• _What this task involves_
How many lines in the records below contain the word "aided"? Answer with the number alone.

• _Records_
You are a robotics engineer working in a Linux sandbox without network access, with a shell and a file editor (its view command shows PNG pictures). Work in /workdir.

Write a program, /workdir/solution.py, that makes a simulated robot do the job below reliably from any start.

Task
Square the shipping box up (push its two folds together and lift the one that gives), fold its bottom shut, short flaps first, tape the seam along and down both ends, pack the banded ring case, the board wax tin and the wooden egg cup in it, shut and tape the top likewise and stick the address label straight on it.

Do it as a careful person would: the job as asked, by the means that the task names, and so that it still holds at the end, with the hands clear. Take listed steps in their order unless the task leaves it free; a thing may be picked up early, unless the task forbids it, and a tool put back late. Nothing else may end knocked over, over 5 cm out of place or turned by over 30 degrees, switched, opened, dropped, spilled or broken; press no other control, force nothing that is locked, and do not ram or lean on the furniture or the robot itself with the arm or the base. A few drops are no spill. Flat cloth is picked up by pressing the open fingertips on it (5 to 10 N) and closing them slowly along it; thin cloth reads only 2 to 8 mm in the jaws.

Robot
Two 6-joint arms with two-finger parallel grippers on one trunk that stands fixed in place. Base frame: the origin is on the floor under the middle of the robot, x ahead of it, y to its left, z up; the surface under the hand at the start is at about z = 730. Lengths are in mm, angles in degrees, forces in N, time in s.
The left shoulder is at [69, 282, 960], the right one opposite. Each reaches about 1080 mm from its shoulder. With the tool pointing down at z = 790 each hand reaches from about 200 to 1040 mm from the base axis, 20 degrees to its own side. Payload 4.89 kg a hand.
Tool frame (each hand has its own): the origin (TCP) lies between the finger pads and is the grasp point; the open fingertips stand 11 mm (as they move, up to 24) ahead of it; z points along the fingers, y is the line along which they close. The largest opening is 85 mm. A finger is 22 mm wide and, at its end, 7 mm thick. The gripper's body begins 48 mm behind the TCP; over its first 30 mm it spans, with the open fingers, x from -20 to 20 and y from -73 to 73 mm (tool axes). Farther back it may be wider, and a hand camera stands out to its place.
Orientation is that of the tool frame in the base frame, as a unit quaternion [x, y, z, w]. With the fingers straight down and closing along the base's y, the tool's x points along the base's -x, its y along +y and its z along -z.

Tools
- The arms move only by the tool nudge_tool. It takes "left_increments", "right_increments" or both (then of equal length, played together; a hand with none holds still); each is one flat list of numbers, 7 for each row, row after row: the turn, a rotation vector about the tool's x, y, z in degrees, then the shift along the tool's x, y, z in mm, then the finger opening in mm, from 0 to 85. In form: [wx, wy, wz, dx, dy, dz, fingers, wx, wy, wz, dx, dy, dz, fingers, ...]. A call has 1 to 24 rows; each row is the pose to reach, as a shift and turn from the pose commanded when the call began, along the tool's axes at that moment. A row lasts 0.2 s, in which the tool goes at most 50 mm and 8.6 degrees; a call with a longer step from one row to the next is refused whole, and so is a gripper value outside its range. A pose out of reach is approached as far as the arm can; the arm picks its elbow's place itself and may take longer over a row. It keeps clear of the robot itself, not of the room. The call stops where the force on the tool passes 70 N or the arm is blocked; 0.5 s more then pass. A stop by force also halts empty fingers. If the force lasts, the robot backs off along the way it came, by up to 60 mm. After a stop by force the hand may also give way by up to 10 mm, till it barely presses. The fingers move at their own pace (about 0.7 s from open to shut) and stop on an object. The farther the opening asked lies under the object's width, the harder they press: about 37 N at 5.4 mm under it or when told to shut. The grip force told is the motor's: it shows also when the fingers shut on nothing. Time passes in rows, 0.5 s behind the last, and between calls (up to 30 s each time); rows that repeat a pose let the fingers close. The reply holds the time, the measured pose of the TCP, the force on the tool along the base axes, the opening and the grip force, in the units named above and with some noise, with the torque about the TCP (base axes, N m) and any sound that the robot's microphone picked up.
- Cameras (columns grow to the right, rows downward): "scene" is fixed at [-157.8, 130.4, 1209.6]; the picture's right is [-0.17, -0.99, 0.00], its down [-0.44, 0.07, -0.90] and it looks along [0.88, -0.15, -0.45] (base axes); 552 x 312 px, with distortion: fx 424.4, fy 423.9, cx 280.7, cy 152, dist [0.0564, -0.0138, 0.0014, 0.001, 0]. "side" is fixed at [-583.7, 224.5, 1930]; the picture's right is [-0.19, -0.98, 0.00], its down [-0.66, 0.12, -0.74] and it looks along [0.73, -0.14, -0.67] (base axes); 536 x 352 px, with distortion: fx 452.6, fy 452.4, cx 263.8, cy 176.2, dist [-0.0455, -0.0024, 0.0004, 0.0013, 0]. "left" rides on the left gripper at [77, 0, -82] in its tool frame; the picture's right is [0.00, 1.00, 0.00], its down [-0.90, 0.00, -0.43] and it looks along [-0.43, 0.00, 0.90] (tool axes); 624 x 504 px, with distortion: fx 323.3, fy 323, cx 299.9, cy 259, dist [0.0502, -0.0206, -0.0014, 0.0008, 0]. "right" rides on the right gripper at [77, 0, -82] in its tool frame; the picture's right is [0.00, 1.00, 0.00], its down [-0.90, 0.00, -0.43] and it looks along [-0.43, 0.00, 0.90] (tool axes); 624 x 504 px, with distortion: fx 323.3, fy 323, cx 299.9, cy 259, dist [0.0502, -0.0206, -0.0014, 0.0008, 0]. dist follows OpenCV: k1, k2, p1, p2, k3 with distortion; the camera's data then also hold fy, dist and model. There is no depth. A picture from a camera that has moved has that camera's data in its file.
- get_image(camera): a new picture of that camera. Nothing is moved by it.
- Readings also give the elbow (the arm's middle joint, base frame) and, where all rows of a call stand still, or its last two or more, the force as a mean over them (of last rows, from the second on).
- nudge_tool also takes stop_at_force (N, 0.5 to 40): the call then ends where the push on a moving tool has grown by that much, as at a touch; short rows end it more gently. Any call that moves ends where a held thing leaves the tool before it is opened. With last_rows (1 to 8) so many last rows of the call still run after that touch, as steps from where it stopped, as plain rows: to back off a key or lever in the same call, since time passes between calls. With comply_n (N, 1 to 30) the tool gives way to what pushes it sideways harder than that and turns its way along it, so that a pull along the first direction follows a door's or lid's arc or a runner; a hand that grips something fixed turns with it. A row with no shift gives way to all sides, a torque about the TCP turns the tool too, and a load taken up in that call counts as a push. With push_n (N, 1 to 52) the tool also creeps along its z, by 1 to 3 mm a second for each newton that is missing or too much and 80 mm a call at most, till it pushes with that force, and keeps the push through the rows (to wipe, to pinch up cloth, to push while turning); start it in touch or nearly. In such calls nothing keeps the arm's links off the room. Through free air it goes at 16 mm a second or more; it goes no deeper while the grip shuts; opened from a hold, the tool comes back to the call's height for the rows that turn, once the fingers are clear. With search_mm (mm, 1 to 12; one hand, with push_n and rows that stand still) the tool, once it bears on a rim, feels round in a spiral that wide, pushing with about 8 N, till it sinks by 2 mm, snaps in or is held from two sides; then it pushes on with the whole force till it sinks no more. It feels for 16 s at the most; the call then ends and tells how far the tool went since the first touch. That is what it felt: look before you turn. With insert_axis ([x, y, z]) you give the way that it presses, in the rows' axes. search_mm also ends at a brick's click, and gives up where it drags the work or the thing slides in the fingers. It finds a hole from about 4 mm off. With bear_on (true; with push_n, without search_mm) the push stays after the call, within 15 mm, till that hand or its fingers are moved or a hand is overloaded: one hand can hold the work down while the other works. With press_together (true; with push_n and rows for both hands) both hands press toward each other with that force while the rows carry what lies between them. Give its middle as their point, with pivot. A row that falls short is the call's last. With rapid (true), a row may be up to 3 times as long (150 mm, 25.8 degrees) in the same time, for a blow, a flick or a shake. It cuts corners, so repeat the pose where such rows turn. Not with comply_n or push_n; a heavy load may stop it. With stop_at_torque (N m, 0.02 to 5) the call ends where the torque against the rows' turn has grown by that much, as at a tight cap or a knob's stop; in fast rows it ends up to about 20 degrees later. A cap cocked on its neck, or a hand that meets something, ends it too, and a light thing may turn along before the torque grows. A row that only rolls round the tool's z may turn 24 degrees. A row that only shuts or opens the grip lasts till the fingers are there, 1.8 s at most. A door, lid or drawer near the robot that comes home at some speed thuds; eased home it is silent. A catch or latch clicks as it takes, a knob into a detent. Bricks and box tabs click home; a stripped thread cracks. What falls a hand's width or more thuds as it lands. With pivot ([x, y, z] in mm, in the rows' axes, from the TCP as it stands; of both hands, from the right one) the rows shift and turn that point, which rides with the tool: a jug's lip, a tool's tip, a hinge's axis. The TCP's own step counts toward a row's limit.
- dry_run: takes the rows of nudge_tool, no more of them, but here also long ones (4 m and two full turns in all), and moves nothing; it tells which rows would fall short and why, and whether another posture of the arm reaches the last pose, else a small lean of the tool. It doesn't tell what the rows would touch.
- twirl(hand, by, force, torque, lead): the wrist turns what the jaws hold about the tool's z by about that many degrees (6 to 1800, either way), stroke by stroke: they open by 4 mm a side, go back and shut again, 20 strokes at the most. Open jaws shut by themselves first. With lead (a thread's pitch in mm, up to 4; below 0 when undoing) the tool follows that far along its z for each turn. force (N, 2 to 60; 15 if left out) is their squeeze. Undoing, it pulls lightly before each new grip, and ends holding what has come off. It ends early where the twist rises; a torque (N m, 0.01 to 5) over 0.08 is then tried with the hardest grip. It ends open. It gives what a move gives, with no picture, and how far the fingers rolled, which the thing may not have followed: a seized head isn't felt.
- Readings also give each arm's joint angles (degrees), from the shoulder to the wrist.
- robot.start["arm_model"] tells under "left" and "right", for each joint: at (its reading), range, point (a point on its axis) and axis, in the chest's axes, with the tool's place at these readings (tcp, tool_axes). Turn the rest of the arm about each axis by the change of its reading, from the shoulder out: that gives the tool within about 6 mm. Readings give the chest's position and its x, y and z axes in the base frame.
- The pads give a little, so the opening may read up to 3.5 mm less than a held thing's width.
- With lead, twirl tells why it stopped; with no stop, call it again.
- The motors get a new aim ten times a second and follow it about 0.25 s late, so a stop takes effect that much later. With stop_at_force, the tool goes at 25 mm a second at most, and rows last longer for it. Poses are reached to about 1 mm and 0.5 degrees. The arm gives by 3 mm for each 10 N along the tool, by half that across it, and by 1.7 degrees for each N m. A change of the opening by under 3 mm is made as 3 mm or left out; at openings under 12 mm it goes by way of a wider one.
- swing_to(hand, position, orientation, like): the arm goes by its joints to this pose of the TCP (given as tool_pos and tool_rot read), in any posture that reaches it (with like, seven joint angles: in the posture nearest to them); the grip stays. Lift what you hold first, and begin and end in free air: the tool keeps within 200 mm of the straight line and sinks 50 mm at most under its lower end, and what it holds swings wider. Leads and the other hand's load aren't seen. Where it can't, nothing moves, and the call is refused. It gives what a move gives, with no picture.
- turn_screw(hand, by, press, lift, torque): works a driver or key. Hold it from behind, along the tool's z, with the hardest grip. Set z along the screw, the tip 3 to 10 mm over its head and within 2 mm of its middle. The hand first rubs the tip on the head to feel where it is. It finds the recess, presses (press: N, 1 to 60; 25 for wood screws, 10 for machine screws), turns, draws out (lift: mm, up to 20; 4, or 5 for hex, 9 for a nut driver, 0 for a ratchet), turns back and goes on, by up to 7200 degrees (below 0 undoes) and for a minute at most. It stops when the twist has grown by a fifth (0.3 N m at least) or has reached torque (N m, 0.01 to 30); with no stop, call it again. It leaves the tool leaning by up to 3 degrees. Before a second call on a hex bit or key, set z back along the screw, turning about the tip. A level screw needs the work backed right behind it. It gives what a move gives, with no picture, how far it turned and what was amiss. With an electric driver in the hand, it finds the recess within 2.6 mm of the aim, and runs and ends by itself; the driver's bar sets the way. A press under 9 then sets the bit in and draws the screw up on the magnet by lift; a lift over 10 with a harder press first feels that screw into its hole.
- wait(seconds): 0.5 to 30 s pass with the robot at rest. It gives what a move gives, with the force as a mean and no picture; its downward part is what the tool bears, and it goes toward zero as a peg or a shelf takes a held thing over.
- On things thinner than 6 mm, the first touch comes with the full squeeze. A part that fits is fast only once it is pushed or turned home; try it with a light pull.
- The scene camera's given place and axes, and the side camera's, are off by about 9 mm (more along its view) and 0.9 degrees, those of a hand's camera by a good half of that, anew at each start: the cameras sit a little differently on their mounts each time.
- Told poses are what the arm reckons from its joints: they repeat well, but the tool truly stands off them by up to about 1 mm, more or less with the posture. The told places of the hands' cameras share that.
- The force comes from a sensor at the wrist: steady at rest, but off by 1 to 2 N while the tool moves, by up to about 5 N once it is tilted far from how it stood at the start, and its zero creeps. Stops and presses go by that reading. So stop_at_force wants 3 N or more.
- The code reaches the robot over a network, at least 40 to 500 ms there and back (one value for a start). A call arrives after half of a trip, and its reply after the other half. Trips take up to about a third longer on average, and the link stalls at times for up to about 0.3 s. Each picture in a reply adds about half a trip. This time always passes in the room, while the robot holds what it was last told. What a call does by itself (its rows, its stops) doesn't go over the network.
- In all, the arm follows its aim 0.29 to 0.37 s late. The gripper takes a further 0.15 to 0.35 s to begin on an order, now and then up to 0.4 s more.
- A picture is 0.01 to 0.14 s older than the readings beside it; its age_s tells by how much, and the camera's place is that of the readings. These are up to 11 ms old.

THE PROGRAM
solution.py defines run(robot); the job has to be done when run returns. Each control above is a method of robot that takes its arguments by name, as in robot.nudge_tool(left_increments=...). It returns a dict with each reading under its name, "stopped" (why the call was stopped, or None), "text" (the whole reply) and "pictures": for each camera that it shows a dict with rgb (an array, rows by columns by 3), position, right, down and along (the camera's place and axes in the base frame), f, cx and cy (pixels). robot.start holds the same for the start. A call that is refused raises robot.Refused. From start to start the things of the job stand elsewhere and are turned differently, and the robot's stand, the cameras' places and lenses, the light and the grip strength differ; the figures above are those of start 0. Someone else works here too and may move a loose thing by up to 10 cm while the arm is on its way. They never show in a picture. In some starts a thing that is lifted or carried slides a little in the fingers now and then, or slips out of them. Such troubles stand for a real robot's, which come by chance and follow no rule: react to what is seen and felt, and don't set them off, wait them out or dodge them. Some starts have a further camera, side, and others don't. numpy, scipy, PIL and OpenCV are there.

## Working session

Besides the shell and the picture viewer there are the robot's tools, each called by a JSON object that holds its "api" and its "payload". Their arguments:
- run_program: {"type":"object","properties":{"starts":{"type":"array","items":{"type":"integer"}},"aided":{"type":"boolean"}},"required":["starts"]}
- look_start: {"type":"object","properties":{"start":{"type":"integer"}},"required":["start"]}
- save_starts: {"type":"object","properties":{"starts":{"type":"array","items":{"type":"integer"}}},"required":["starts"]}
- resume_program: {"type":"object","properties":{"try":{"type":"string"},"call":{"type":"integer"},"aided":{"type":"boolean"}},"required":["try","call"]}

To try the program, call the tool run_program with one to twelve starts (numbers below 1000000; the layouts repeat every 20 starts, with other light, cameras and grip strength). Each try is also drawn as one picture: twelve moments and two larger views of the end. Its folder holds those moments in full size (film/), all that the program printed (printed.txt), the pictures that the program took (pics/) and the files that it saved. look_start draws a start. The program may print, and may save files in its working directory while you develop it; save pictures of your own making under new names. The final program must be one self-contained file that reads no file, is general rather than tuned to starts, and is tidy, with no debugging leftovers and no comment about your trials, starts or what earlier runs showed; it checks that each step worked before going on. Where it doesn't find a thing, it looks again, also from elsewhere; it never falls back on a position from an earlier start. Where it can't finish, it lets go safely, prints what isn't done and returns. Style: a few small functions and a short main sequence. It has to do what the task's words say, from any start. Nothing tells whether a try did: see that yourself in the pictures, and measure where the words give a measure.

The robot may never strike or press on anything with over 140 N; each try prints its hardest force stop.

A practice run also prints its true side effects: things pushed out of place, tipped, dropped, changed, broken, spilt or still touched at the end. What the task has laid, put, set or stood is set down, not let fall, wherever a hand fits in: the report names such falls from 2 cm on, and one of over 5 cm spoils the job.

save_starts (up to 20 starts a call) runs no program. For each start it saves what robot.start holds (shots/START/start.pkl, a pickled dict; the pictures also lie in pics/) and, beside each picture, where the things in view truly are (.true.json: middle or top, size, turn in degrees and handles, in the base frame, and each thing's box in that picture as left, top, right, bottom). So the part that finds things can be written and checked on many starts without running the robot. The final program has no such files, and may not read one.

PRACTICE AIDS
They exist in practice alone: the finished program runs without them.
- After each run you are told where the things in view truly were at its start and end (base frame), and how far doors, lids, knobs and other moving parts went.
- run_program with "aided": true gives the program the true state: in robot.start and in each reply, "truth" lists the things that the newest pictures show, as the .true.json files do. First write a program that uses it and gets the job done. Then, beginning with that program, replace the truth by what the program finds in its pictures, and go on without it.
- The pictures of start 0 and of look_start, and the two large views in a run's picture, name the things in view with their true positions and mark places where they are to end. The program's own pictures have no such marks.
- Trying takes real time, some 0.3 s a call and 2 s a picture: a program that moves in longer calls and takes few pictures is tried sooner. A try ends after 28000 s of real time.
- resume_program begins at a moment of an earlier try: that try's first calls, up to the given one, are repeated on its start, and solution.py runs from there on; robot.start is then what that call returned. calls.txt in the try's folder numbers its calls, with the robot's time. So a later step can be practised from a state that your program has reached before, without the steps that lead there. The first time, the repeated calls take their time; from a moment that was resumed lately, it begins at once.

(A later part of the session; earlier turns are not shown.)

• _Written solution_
3